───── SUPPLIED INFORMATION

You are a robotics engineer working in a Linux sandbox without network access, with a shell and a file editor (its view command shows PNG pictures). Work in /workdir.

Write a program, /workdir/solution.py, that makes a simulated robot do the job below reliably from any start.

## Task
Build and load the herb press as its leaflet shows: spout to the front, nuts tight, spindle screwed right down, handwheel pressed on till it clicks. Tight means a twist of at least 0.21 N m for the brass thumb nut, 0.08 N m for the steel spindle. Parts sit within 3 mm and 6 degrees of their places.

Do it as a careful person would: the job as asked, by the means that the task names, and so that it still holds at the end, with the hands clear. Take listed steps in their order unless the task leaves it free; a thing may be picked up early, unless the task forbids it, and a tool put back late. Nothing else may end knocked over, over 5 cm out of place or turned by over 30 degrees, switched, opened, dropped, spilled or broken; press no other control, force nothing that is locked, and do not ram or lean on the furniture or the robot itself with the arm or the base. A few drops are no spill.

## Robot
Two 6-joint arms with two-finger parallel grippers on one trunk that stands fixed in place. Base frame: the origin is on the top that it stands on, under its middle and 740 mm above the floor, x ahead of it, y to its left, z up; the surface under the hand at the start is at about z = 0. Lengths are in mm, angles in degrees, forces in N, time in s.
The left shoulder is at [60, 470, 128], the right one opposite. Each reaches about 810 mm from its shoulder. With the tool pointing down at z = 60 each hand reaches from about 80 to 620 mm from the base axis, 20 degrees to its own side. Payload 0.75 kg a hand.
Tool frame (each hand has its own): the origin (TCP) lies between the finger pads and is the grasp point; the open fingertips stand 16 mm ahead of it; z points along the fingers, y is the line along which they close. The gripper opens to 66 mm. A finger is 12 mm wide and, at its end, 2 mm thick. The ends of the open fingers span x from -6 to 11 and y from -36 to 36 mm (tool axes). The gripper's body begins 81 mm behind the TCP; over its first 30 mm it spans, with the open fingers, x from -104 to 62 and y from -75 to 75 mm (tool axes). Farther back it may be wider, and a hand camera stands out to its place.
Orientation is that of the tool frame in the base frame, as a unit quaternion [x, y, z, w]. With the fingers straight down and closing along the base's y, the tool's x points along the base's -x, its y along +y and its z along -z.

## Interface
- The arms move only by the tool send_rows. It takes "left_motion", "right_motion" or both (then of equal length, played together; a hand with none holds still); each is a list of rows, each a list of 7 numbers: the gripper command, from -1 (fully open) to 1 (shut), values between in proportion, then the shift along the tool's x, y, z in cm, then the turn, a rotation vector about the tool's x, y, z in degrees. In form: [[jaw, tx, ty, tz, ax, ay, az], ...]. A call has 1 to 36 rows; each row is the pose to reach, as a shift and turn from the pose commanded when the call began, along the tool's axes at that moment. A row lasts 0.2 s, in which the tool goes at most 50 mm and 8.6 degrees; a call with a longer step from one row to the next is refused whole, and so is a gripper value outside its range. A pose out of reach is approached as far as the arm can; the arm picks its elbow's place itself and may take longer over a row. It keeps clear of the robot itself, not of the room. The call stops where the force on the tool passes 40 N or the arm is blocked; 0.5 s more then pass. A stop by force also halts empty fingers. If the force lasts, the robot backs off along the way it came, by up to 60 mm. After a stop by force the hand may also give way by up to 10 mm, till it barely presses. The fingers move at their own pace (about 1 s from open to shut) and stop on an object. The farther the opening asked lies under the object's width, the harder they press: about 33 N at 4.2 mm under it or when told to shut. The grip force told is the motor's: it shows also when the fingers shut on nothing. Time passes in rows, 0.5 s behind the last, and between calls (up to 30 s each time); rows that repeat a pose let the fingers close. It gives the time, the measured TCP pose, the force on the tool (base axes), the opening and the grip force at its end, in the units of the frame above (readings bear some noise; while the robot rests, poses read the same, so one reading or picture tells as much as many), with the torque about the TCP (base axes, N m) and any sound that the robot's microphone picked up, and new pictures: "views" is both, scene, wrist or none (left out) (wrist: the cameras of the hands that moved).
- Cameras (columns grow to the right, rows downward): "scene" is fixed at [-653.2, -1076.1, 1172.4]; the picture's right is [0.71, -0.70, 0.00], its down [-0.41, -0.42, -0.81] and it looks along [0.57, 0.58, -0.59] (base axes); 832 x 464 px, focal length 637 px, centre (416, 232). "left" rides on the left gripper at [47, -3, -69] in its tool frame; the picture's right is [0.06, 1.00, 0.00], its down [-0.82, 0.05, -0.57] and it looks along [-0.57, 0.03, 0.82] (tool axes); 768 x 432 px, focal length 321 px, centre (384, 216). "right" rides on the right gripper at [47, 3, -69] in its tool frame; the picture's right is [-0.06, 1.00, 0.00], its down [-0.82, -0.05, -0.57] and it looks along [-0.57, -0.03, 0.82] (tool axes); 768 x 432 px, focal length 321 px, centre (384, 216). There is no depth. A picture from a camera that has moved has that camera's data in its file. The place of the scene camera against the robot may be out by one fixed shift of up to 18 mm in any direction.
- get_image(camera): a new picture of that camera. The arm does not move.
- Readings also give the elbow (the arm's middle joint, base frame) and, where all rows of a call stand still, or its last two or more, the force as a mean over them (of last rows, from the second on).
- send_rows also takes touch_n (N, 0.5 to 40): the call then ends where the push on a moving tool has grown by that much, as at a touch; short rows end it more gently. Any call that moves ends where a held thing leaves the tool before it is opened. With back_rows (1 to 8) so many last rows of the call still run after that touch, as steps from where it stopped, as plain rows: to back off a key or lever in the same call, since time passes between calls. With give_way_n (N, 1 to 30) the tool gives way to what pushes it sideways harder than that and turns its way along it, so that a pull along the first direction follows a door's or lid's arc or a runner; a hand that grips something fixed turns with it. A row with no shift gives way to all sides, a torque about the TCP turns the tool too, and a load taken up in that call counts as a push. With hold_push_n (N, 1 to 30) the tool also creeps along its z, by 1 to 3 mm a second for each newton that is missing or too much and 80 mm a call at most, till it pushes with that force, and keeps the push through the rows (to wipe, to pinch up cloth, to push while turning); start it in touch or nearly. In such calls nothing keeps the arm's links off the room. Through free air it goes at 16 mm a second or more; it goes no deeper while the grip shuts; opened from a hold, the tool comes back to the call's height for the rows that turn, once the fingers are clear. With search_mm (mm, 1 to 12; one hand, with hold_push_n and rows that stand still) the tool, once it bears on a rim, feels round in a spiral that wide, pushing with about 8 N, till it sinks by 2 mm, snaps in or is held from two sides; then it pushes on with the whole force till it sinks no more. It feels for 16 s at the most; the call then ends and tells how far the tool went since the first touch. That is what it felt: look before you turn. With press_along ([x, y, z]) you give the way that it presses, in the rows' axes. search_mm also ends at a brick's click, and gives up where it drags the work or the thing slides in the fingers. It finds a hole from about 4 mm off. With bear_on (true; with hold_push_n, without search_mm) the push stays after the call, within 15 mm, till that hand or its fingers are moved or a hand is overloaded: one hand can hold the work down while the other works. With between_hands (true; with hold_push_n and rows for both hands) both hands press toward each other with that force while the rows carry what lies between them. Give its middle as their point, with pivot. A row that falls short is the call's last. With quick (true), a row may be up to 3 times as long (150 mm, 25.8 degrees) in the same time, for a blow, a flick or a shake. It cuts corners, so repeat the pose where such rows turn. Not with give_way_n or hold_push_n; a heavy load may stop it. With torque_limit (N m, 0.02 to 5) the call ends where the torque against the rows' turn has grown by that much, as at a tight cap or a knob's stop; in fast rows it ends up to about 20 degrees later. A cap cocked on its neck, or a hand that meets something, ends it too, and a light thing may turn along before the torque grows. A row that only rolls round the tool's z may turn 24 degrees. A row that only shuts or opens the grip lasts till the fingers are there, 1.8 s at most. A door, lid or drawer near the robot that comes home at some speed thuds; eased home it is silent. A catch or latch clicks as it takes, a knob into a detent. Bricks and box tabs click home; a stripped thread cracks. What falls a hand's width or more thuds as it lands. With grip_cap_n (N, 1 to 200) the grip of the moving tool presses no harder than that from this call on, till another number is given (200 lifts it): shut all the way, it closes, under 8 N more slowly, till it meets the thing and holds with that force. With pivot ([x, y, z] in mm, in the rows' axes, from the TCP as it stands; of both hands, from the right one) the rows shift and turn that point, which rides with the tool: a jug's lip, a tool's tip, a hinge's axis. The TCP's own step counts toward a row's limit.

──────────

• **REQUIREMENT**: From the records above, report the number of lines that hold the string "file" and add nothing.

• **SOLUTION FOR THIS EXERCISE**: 2